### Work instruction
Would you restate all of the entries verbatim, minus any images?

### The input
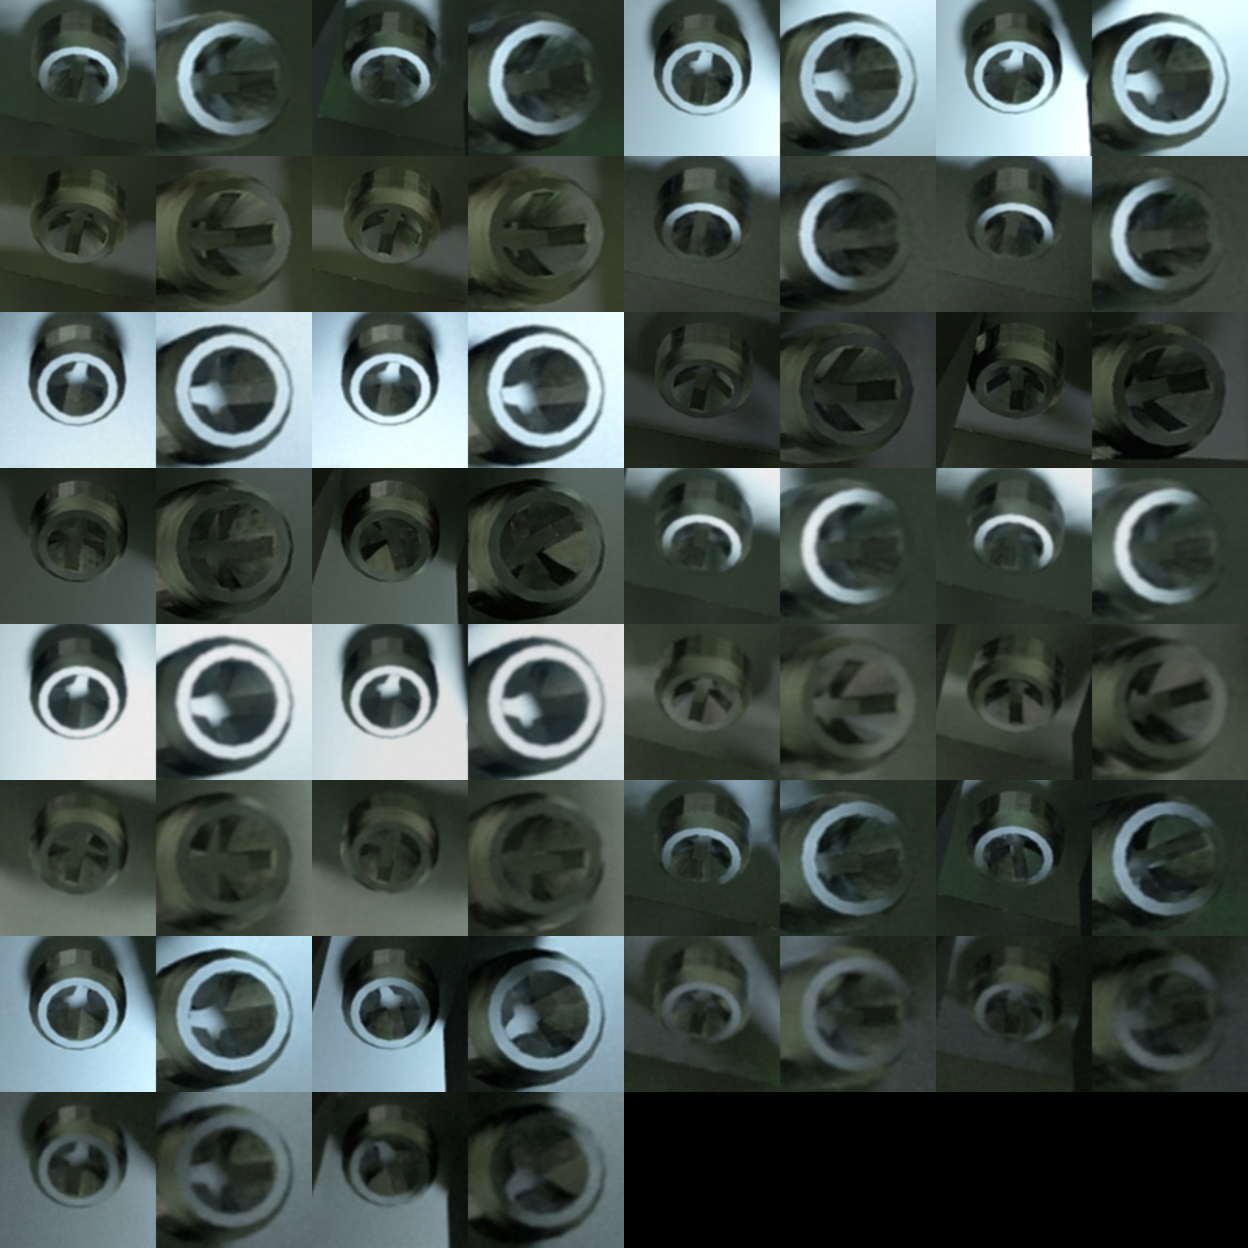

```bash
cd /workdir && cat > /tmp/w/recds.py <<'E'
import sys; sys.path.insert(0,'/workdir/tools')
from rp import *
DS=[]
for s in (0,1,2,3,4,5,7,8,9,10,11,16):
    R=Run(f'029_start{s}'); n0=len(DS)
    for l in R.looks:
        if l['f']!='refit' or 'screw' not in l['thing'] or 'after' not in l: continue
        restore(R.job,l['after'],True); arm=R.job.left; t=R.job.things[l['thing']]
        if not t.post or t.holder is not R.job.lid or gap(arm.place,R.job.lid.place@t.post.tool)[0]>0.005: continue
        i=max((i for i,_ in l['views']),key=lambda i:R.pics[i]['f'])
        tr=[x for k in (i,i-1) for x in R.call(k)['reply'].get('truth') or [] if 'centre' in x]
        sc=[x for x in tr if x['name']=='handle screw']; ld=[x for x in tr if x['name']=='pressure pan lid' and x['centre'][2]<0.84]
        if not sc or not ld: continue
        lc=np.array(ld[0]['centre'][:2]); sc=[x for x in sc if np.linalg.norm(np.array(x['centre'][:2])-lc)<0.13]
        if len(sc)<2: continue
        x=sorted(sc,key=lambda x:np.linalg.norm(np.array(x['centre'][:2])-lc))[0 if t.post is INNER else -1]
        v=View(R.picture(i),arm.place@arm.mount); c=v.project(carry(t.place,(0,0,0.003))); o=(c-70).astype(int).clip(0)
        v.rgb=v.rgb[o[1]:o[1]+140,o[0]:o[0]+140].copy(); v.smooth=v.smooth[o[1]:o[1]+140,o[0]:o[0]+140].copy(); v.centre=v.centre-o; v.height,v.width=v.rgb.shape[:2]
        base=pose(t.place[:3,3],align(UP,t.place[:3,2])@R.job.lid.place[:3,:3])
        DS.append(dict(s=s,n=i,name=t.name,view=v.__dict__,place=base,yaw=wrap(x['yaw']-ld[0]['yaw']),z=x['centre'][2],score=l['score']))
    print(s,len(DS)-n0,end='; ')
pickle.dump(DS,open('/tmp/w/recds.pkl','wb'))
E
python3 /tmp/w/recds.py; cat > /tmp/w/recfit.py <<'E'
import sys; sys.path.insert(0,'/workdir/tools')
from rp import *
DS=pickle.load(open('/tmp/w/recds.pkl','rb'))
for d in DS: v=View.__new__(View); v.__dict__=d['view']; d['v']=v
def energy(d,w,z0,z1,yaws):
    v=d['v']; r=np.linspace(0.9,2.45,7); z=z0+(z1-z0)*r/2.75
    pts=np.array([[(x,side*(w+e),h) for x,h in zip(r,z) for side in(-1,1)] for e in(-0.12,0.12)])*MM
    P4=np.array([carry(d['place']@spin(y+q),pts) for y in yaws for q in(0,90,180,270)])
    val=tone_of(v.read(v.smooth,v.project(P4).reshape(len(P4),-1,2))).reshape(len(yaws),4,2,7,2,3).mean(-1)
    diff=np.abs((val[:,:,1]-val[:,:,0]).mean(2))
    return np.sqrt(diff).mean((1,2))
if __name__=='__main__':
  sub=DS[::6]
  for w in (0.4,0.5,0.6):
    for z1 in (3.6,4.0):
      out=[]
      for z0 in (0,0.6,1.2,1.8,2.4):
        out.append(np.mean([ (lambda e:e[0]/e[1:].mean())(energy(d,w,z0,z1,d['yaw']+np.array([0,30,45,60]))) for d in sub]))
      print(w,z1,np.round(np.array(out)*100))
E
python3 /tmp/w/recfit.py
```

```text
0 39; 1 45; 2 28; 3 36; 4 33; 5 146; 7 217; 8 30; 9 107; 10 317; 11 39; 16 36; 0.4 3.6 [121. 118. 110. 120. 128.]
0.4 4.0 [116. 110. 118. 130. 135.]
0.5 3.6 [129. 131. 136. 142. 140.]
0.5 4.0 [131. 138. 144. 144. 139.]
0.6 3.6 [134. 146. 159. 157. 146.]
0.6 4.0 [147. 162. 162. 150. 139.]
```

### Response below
```bash
cd /workdir && cat > /tmp/w/recds.py <<'E'
import sys; sys.path.insert(0,'/workdir/tools')
from rp import *
DS=[]
for s in (0,1,2,3,4,5,7,8,9,10,11,16):
    R=Run(f'029_start{s}'); n0=len(DS)
    for l in R.looks:
        if l['f']!='refit' or 'screw' not in l['thing'] or 'after' not in l: continue
        restore(R.job,l['after'],True); arm=R.job.left; t=R.job.things[l['thing']]
        if not t.post or t.holder is not R.job.lid or gap(arm.place,R.job.lid.place@t.post.tool)[0]>0.005: continue
        i=max((i for i,_ in l['views']),key=lambda i:R.pics[i]['f'])
        tr=[x for k in (i,i-1) for x in R.call(k)['reply'].get('truth') or [] if 'centre' in x]
        sc=[x for x in tr if x['name']=='handle screw']; ld=[x for x in tr if x['name']=='pressure pan lid' and x['centre'][2]<0.84]
        if not sc or not ld: continue
        lc=np.array(ld[0]['centre'][:2]); sc=[x for x in sc if np.linalg.norm(np.array(x['centre'][:2])-lc)<0.13]
        if len(sc)<2: continue
        x=sorted(sc,key=lambda x:np.linalg.norm(np.array(x['centre'][:2])-lc))[0 if t.post is INNER else -1]
        v=View(R.picture(i),arm.place@arm.mount); c=v.project(carry(t.place,(0,0,0.003))); o=(c-70).astype(int).clip(0)
        v.rgb=v.rgb[o[1]:o[1]+140,o[0]:o[0]+140].copy(); v.smooth=v.smooth[o[1]:o[1]+140,o[0]:o[0]+140].copy(); v.centre=v.centre-o; v.height,v.width=v.rgb.shape[:2]
        base=pose(t.place[:3,3],align(UP,t.place[:3,2])@R.job.lid.place[:3,:3])
        DS.append(dict(s=s,n=i,name=t.name,view=v.__dict__,place=base,yaw=wrap(x['yaw']-ld[0]['yaw']),z=x['centre'][2],score=l['score']))
    print(s,len(DS)-n0,end='; ')
pickle.dump(DS,open('/tmp/w/recds.pkl','wb'))
E
python3 /tmp/w/recds.py; cat > /tmp/w/recfit.py <<'E'
import sys; sys.path.insert(0,'/workdir/tools')
from rp import *
DS=pickle.load(open('/tmp/w/recds.pkl','rb'))
for d in DS: v=View.__new__(View); v.__dict__=d['view']; d['v']=v
def energy(d,w,z0,z1,yaws):
    v=d['v']; r=np.linspace(0.9,2.45,7); z=z0+(z1-z0)*r/2.75
    pts=np.array([[(x,side*(w+e),h) for x,h in zip(r,z) for side in(-1,1)] for e in(-0.12,0.12)])*MM
    P4=np.array([carry(d['place']@spin(y+q),pts) for y in yaws for q in(0,90,180,270)])
    val=tone_of(v.read(v.smooth,v.project(P4).reshape(len(P4),-1,2))).reshape(len(yaws),4,2,7,2,3).mean(-1)
    diff=np.abs((val[:,:,1]-val[:,:,0]).mean(2))
    return np.sqrt(diff).mean((1,2))
if __name__=='__main__':
  sub=DS[::6]
  for w in (0.4,0.5,0.6):
    for z1 in (3.6,4.0):
      out=[]
      for z0 in (0,0.6,1.2,1.8,2.4):
        out.append(np.mean([ (lambda e:e[0]/e[1:].mean())(energy(d,w,z0,z1,d['yaw']+np.array([0,30,45,60]))) for d in sub]))
      print(w,z1,np.round(np.array(out)*100))
E
python3 /tmp/w/recfit.py
```

```text
0 39; 1 45; 2 28; 3 36; 4 33; 5 146; 7 217; 8 30; 9 107; 10 317; 11 39; 16 36; 0.4 3.6 [121. 118. 110. 120. 128.]
0.4 4.0 [116. 110. 118. 130. 135.]
0.5 3.6 [129. 131. 136. 142. 140.]
0.5 4.0 [131. 138. 144. 144. 139.]
0.6 3.6 [134. 146. 159. 157. 146.]
0.6 4.0 [147. 162. 162. 150. 139.]
```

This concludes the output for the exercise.